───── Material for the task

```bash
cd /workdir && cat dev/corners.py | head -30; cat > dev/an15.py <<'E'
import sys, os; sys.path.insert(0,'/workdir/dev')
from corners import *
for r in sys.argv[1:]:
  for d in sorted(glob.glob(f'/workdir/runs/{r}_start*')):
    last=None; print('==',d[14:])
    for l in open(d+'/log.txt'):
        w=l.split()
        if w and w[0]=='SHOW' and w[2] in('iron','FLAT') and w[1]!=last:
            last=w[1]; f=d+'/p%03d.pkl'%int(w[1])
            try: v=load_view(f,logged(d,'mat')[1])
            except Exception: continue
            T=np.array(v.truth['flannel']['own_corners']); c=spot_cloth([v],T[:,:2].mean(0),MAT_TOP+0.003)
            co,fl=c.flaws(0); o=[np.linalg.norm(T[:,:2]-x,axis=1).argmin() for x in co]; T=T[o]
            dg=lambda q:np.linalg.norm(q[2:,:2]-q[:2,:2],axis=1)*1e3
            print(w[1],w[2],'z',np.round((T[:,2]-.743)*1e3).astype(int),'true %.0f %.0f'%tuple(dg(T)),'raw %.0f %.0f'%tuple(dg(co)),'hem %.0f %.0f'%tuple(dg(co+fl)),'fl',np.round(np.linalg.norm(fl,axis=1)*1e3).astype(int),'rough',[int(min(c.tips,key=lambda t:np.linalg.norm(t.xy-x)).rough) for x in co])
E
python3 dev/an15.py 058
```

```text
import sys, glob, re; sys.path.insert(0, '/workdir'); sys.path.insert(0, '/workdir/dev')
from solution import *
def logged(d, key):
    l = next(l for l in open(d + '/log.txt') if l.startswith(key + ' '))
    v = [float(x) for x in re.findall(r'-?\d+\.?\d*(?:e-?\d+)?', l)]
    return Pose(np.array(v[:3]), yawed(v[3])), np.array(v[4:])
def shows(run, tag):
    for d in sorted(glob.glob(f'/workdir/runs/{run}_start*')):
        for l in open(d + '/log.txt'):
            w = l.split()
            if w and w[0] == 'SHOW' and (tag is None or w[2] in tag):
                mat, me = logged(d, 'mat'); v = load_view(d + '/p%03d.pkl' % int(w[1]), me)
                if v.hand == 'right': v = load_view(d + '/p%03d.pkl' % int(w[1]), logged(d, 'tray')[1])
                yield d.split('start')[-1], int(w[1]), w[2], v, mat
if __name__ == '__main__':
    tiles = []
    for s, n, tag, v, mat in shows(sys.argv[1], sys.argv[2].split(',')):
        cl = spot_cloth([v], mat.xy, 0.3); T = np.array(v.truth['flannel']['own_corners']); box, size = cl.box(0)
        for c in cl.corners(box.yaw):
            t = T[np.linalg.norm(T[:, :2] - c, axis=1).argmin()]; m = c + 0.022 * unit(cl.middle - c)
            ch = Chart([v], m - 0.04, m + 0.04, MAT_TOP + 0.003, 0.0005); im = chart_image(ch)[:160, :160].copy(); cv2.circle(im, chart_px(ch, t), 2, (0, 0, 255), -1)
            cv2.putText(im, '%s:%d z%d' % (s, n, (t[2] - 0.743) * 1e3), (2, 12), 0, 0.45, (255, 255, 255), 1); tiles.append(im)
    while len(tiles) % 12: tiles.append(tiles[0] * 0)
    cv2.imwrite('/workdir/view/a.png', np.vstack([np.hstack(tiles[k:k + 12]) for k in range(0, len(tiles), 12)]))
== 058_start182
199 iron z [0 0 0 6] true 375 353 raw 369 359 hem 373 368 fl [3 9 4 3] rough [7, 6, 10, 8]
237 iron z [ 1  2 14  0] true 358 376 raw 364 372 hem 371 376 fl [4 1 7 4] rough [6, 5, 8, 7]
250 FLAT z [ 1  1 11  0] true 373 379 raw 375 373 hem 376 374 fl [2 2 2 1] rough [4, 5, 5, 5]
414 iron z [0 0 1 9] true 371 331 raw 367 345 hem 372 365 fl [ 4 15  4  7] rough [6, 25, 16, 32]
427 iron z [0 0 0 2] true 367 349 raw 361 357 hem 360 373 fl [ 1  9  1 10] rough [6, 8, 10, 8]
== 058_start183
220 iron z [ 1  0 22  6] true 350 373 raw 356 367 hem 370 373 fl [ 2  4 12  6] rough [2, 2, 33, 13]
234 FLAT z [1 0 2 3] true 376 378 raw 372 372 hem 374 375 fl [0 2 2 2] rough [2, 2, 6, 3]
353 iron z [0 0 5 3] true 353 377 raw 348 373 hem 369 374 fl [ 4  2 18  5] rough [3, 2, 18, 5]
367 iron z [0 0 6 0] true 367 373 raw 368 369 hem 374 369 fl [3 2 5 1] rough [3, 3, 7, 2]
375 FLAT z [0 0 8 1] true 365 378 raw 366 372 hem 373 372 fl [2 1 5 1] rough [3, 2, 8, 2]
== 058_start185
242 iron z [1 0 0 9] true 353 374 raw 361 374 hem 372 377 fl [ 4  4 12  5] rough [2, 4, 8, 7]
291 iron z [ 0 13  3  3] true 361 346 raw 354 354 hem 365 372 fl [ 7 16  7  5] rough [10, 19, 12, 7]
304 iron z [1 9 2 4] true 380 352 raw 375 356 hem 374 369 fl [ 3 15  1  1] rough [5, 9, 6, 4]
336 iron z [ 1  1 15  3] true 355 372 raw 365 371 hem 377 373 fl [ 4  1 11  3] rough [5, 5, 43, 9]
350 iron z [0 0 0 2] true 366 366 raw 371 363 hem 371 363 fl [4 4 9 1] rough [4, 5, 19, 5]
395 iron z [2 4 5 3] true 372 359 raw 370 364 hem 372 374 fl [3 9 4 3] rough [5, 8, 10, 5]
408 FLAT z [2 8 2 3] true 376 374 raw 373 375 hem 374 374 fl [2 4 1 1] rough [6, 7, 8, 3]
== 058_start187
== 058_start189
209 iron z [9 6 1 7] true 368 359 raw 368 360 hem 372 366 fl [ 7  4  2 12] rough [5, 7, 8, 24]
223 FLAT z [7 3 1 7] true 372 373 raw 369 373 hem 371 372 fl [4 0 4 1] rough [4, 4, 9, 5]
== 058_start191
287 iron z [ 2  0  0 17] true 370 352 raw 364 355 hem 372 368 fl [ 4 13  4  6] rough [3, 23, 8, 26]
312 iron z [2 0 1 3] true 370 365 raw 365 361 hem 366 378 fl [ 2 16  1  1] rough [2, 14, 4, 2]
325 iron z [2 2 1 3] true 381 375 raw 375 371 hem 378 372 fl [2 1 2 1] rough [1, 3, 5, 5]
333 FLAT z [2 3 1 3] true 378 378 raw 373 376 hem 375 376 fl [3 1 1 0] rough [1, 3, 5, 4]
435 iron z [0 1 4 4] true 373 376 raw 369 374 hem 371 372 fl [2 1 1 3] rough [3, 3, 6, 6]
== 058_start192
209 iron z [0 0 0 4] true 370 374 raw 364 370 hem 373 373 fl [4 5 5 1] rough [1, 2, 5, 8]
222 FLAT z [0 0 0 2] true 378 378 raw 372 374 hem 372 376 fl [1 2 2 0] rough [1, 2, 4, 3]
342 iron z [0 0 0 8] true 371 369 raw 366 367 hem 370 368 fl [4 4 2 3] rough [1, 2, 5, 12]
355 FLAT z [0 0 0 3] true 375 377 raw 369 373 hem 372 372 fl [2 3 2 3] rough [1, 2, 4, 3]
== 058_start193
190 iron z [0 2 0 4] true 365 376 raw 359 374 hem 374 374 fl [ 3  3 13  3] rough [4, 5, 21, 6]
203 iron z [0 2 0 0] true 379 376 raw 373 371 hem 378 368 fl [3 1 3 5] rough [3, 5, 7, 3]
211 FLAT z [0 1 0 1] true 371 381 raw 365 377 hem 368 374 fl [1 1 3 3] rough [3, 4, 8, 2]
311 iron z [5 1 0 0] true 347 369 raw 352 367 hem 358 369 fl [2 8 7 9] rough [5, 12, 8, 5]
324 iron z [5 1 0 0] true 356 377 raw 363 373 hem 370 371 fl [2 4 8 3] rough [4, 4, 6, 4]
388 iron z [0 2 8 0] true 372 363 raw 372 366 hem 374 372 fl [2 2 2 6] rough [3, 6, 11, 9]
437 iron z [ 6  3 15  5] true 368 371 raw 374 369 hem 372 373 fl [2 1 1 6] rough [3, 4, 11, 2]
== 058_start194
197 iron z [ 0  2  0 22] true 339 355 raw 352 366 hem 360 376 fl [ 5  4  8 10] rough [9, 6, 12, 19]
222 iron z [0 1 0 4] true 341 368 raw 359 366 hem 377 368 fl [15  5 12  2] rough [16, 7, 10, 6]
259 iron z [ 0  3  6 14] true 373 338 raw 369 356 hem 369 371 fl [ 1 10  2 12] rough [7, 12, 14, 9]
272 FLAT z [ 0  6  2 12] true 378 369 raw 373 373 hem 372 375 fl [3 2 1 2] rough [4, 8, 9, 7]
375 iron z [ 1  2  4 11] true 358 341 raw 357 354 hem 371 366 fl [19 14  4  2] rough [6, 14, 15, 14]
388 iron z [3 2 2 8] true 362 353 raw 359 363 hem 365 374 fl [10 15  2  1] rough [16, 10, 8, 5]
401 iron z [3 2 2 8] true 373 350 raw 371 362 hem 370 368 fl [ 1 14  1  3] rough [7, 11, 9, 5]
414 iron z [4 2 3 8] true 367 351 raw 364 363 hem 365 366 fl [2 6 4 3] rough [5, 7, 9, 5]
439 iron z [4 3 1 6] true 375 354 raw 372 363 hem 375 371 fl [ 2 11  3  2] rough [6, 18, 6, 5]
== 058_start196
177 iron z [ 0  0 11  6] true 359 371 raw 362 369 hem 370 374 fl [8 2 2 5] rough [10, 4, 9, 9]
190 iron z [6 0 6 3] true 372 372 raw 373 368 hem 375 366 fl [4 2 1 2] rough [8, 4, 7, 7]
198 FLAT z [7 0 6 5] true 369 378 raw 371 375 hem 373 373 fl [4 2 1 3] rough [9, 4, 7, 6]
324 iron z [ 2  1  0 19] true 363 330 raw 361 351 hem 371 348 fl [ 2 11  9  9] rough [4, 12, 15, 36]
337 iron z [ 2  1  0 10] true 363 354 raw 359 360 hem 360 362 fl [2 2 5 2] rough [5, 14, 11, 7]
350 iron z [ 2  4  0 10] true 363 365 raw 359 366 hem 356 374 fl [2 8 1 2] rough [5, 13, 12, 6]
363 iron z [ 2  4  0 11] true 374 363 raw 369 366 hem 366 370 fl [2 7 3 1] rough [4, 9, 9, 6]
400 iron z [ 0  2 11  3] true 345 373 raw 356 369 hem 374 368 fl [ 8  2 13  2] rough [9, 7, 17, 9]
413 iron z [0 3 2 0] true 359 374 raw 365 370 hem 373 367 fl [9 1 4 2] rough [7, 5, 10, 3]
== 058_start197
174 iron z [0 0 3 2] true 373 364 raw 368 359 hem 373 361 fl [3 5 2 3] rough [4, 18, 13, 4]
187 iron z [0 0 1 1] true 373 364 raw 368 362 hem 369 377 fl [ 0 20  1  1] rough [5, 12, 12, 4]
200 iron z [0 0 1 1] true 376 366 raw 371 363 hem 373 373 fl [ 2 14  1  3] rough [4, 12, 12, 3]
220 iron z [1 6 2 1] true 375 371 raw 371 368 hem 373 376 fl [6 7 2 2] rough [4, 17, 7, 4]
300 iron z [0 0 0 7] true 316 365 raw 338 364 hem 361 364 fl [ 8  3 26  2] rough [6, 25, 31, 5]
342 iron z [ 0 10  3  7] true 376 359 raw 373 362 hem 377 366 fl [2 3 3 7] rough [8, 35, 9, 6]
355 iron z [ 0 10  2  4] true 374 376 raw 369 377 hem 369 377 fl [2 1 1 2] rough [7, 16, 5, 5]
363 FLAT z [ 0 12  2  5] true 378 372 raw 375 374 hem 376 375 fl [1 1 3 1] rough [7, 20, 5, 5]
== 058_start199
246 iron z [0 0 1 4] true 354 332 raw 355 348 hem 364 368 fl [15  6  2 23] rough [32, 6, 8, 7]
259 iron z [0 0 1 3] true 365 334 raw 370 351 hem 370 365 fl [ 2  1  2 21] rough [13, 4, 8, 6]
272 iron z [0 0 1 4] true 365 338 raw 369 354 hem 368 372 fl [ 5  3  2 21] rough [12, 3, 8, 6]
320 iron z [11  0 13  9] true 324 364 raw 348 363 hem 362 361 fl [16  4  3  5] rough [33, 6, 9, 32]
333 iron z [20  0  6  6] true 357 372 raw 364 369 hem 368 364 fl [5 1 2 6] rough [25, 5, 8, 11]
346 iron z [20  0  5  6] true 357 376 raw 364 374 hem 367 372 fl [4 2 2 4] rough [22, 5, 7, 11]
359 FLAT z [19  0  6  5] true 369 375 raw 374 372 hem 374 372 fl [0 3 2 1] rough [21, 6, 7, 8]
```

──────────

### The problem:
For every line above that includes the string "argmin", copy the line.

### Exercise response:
            co,fl=c.flaws(0); o=[np.linalg.norm(T[:,:2]-x,axis=1).argmin() for x in co]; T=T[o]
            t = T[np.linalg.norm(T[:, :2] - c, axis=1).argmin()]; m = c + 0.022 * unit(cl.middle - c)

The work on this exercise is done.